Researchers run first nuclear clock, using thorium-229 to probe dark matter
Thorium-229 has powered the first running nuclear clock, and one team already used it to hunt for ultralight dark matter.

A clock built around an atomic nucleus, not the electrons orbiting it, has now been run in the lab for the first time. Researchers embedded thorium-229 in a calcium-fluoride crystal, locked a laser to the nucleus’s transition near 148 nanometers, and compared the result with a Yb+ ion clock. One of the teams then pushed the device straight toward dark matter searches, a sign that this is no longer just a theory exercise.
For everyone who relies on precision timing, the appeal is simple: atomic clocks are already extraordinarily good, but a nuclear clock could be even steadier. The nucleus sits far less exposed to outside electromagnetic noise than an electron-shell transition, so its frequency should drift less. That opens the door to sharper tests of fundamental constants, tighter limits on ultralight dark matter, and a new way to probe the strong force inside the nucleus.

Thorium-229 matters because it is the only known isotope with a nuclear transition low enough to be driven directly by a laser. A 2016 Nature paper directly detected that transition and constrained the excitation energy to between 6.3 and 18.3 electronvolts. By 2019, the wavelength estimate had tightened to 149.7 plus or minus 3.1 nanometers. A 2021 review called the low-energy excited state, about 8 eV, a prime candidate for a nuclear clock, and that long search finally reached a working laboratory demonstration.

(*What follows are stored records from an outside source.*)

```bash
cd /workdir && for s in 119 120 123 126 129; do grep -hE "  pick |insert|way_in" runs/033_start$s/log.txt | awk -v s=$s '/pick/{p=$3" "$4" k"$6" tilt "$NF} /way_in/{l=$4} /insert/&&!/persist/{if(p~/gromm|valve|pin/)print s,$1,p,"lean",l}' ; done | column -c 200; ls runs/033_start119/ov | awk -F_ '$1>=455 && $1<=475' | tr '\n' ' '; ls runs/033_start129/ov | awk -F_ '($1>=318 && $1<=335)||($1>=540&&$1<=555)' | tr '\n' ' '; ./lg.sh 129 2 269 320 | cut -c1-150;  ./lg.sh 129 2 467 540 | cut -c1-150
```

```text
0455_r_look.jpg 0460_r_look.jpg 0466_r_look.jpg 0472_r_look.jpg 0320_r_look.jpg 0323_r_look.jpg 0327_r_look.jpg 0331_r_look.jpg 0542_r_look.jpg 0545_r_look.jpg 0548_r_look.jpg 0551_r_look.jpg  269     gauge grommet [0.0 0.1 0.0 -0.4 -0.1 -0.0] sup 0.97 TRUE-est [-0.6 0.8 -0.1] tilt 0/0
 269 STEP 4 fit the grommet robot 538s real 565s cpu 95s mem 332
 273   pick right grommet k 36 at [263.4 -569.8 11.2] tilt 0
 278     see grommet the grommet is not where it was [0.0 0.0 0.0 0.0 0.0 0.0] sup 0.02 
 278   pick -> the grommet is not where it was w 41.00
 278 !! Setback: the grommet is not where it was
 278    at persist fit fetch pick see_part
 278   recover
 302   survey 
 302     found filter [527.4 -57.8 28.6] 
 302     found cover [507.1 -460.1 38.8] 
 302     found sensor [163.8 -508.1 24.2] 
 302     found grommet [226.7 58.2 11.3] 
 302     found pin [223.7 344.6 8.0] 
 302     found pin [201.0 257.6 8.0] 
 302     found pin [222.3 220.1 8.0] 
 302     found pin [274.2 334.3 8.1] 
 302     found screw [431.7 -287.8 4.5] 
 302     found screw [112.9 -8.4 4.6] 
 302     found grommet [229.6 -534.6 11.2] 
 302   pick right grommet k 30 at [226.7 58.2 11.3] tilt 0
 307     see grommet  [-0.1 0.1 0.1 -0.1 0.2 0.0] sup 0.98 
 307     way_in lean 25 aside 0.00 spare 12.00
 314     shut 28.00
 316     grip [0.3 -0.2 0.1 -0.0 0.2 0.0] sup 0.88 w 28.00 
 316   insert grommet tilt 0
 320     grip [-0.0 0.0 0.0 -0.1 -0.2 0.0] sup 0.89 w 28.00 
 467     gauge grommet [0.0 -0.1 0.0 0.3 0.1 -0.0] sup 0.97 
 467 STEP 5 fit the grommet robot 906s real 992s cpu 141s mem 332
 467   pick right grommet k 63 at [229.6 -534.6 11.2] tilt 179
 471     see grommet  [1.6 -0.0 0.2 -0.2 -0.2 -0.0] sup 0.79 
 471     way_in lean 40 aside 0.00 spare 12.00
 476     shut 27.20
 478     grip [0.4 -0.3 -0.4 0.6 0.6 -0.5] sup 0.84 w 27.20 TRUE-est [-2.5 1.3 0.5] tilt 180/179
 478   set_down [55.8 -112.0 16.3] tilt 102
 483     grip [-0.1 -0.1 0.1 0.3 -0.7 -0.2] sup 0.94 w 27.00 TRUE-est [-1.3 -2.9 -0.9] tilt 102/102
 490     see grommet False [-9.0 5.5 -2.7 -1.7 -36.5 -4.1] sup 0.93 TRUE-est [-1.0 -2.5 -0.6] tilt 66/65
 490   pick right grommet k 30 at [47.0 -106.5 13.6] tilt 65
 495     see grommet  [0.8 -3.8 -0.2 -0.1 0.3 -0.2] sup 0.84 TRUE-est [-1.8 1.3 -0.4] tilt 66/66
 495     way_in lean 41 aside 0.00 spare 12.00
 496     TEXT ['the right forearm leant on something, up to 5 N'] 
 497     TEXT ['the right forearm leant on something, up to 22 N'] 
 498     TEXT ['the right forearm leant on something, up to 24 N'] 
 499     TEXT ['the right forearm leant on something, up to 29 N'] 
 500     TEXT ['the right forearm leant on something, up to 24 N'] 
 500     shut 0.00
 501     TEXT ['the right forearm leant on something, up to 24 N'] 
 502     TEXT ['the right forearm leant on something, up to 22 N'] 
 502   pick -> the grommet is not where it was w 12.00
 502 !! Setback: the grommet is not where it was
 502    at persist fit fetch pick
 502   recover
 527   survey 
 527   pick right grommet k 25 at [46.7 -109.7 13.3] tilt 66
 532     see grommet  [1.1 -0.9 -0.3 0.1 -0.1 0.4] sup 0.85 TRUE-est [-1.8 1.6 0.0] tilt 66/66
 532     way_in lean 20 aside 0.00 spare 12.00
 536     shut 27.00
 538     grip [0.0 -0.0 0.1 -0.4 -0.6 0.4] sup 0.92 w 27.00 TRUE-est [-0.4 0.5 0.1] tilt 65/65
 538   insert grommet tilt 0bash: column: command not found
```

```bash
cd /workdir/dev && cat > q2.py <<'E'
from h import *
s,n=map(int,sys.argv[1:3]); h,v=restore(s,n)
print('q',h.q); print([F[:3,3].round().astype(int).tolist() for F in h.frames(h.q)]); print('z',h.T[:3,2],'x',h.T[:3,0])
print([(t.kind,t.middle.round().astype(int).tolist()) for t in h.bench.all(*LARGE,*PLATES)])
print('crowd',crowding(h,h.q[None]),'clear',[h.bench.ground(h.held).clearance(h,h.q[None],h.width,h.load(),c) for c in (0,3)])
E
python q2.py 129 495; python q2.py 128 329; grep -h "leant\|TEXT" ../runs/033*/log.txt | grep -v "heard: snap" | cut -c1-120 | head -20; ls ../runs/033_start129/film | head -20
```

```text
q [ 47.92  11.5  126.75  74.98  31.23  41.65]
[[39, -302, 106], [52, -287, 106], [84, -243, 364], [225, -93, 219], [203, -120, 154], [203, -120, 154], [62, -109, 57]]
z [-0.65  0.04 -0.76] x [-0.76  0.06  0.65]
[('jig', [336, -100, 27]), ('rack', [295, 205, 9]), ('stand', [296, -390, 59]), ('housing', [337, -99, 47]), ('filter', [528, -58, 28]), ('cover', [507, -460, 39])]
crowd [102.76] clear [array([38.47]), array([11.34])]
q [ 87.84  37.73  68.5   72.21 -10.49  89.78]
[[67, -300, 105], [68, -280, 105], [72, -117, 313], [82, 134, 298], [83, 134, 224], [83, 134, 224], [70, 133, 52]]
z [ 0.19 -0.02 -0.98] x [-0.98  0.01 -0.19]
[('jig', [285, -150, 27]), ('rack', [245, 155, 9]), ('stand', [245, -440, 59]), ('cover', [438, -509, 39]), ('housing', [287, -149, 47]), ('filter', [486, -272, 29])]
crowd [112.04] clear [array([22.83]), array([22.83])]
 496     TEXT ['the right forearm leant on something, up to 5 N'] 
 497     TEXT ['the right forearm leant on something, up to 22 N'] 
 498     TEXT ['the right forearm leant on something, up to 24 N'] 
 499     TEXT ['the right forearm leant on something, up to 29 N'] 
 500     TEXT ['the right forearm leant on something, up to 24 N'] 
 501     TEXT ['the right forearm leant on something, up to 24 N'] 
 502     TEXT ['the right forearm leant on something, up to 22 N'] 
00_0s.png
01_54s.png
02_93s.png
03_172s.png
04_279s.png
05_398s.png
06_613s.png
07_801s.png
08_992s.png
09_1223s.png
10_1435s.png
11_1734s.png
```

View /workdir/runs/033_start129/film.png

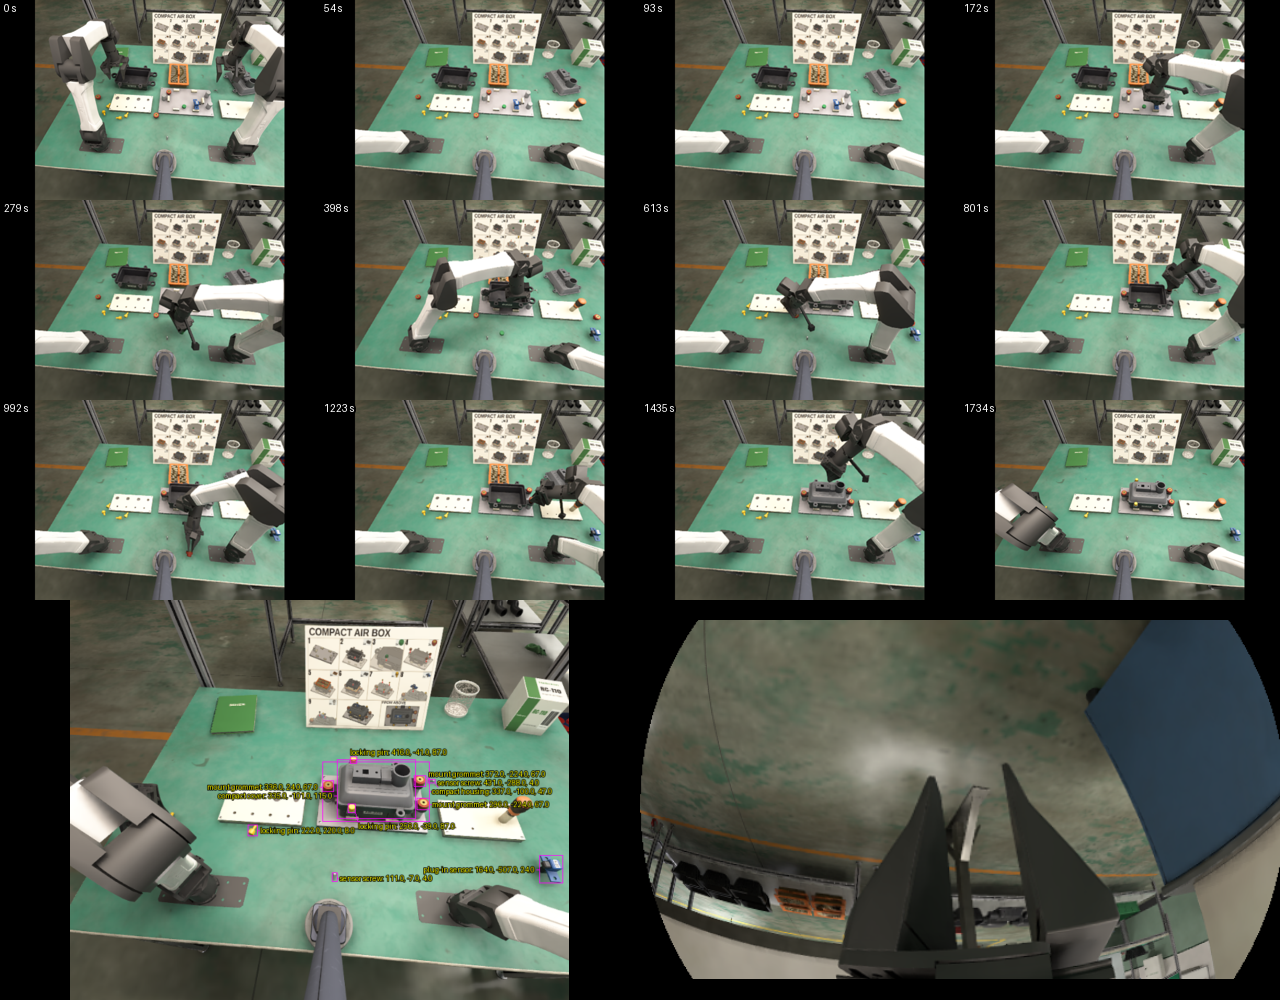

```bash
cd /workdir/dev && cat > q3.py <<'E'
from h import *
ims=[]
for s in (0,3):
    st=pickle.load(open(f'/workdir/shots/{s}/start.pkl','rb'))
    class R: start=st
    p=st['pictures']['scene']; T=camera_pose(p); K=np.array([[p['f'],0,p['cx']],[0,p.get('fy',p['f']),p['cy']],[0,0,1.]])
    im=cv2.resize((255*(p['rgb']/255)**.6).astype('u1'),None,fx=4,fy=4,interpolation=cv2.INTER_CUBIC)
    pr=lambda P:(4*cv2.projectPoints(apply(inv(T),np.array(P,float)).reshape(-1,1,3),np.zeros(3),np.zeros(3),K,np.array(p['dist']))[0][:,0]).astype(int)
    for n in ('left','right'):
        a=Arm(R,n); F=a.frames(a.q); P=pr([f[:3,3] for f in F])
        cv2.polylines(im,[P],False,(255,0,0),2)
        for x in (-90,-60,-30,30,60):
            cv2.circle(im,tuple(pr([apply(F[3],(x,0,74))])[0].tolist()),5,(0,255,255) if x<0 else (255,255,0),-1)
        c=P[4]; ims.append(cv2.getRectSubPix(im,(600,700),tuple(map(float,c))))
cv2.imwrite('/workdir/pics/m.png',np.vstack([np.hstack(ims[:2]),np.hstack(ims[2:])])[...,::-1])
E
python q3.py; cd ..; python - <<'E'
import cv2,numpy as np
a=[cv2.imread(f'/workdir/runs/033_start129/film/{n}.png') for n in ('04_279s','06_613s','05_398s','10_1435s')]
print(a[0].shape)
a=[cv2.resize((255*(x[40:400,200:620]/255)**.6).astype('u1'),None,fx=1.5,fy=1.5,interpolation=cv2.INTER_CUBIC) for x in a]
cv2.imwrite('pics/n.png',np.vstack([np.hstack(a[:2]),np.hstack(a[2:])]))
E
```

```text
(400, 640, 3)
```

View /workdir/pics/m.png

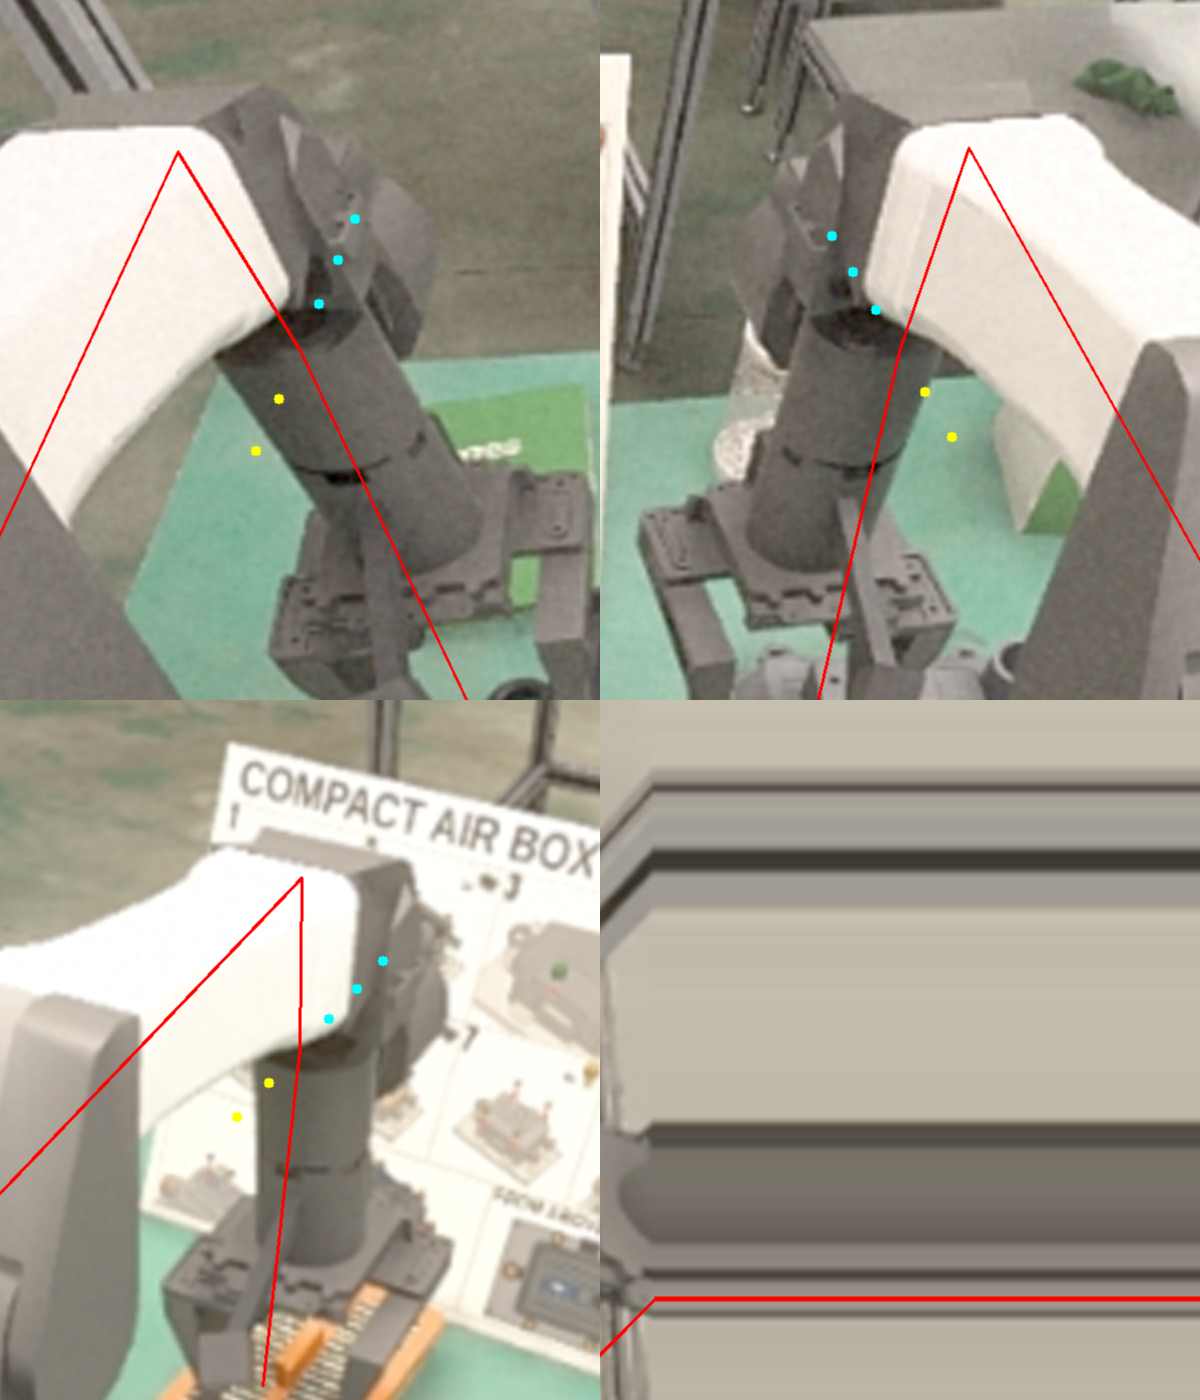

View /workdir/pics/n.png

The engineering momentum has been building fast. In 2024, NIST reported laser spectroscopy of thorium-229 in a calcium-fluoride host crystal, and in 2025 it measured temperature sensitivity at 150 K, 229 K, and 293 K. A 2026 Nature paper reported that 229Th:CaF2 crystals held a reproducibility of 220 Hz, fractionally 1.1 x 10^-13, at 195 K over seven months. Another 2026 preprint described a room-temperature thorium-229 optical nuclear clock in a millimeter-sized CaF2 crystal, using a feedback loop, continuous comparison to a Yb+ single-ion clock, and shot-noise-limited instability of 3 x 10^-12 tau^-1/2, approaching 10^-15 over one day.
That still leaves a long road to a usable instrument. The latest results are first steps, not a finished field device, and the room-temperature clock remains a preprint rather than a mature standard. But the leap is clear: thorium-229 has moved nuclear timekeeping from speculation into the lab, and the next tick could tell physicists far more than the time.